學達書庫 > 梁啟超 > 清代學術概論 | 上頁 下頁
十八


  茲學盛時,凡名家者,比較的多耿介恬退之士。時方以科舉籠罩天下,學者自宜十九從茲途出。大抵後輩志學之士未得第者,或新得第而俸入薄者,恒有先輩延主其家為課子弟。此先輩亦以子弟畜之,當獎誘增益其學;此先輩家有藏書,足供其研索;所交遊率當代學者,常得陪末座以廣其聞見,於是所學漸成矣。官之遷皆以年資,人無干進之心,即幹亦無幸獲。得第早而享年永者,則馴躋卿相,否則以詞館郎署老。俗既檢樸,事畜易周,而寒士素慣淡泊,故得與世無競,而終其身於學。京官簿書期會至簡,惟日夕閉戶親書卷,得間與同氣相過從,則互出所學相質。琉璃廠書賈,漸染風氣,大可人意,每過一肆,可以永日,不啻為京朝士夫作一公共圖書館,——淩廷堪傭於書坊以成學,——學者滋便焉。其有外任學差或疆吏者,輒妙選名流充幕選,所至則網羅遺逸,汲引後進,而從之遊者,既得以稍裕生計,亦自增其學。其學成名著而厭仕宦者,亦到處有逢迎,或書院山長,或各省府州縣修志,或大族姓修譜,或有力者刻書請鑒定,皆其職業也。凡此皆有相當之報酬,又有益於學業,故學者常樂就之。吾常言:欲一國文化進展,必也社會對於學者有相當之敬禮;學者恃其學足以自養,無憂饑寒,然後能有餘裕以從事於更深的研究,而學乃日新焉。近世歐洲學問多在此種環境之下培養出來,而前清乾嘉時代,則亦庶幾矣。

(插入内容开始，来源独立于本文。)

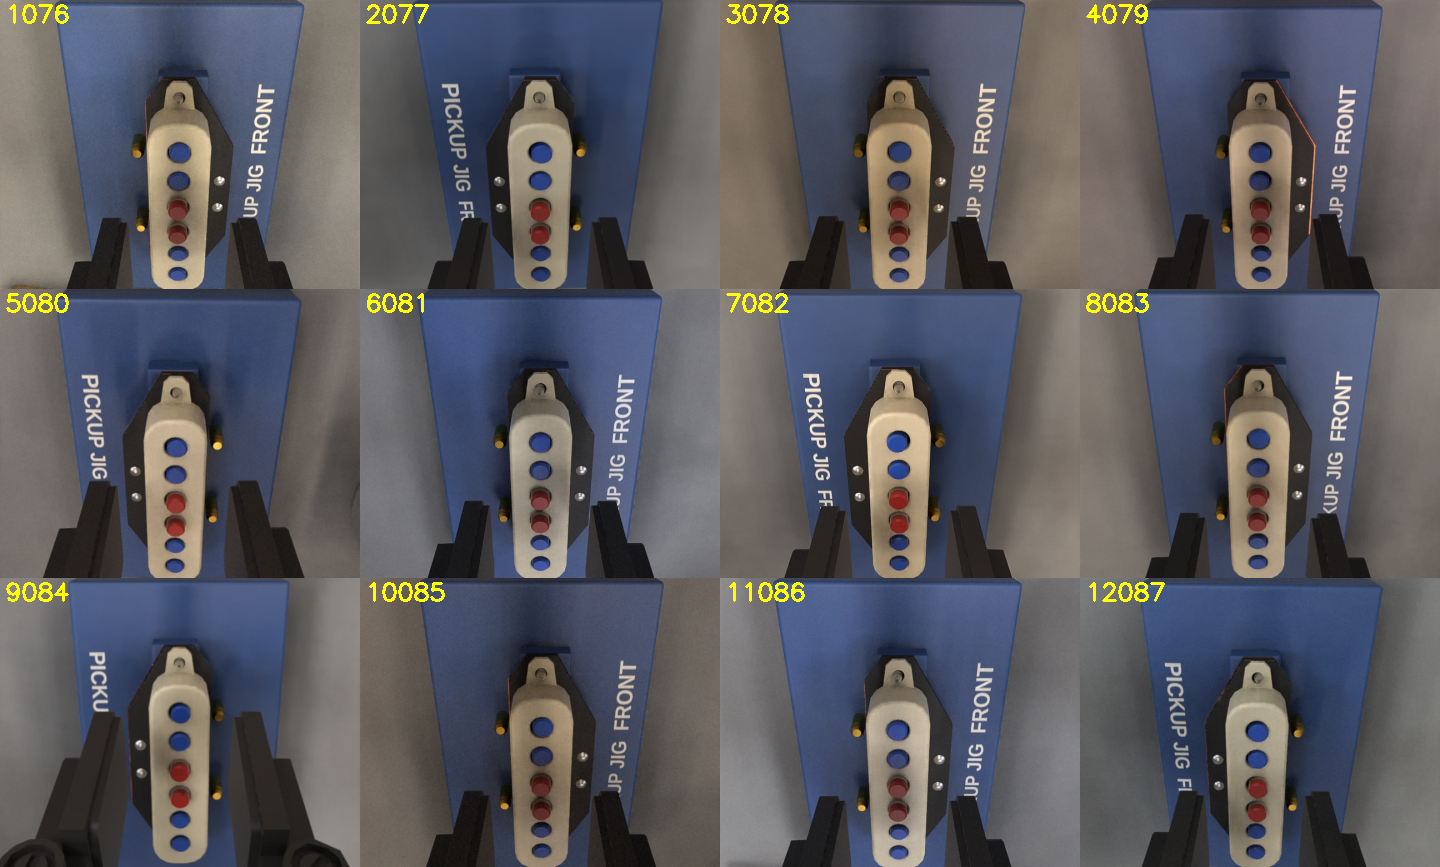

  歐洲文藝復興,固由時代環境所醞釀,與二三豪俊所浚發,然尚有立乎其後以翼而輔之者,若羅馬教皇尼古拉第五,佛羅棱薩之麥地奇家父子,拿波裡王阿爾芬梭,以及其他意大利自由市府之豪商閥族,皆沾染一時風尚,為之先後疏附,直接間接提倡獎借者不少,故其業益昌。

  清學之在全盛期也亦然。清高宗席祖父之業,承平殷阜,以右文之主自命,開四庫館,修《一統志》,纂《續三通》、《皇朝三通》,修《會典》,修《通禮》,日不暇給,其事皆有待于學者。內外大僚承風宏獎者甚眾。嘉慶間,畢沅、阮元之流,本以經師致身通顯,任封疆,有力養士,所至提倡,隱然茲學之護法神也。淮南鹽商,既窮極奢欲,亦趨時尚,思自附于風雅,競蓄書畫圖器,邀名士鑒定,潔亭舍、豐館穀以待。其時刻書之風甚盛,若黃丕烈、鮑廷博輩固自能別擇讎校,其餘則多有力者欲假此自顯,聘名流董其事。乃至販鴉片起家之伍崇曜,亦有《粵雅堂叢書》之刻,而其書且以精審聞,他可推矣。

  夫此類之人,則何與於學問?然固不能謂其於茲學之發達無助力,與南歐巨室豪賈之於文藝復興,若合符契也。吾乃知時代思潮之為物,當運動熱度最高時,可以舉全社會各部分之人人,悉參加於此運動。其在中國,則晚明之心學,盛清之考證,皆其例也。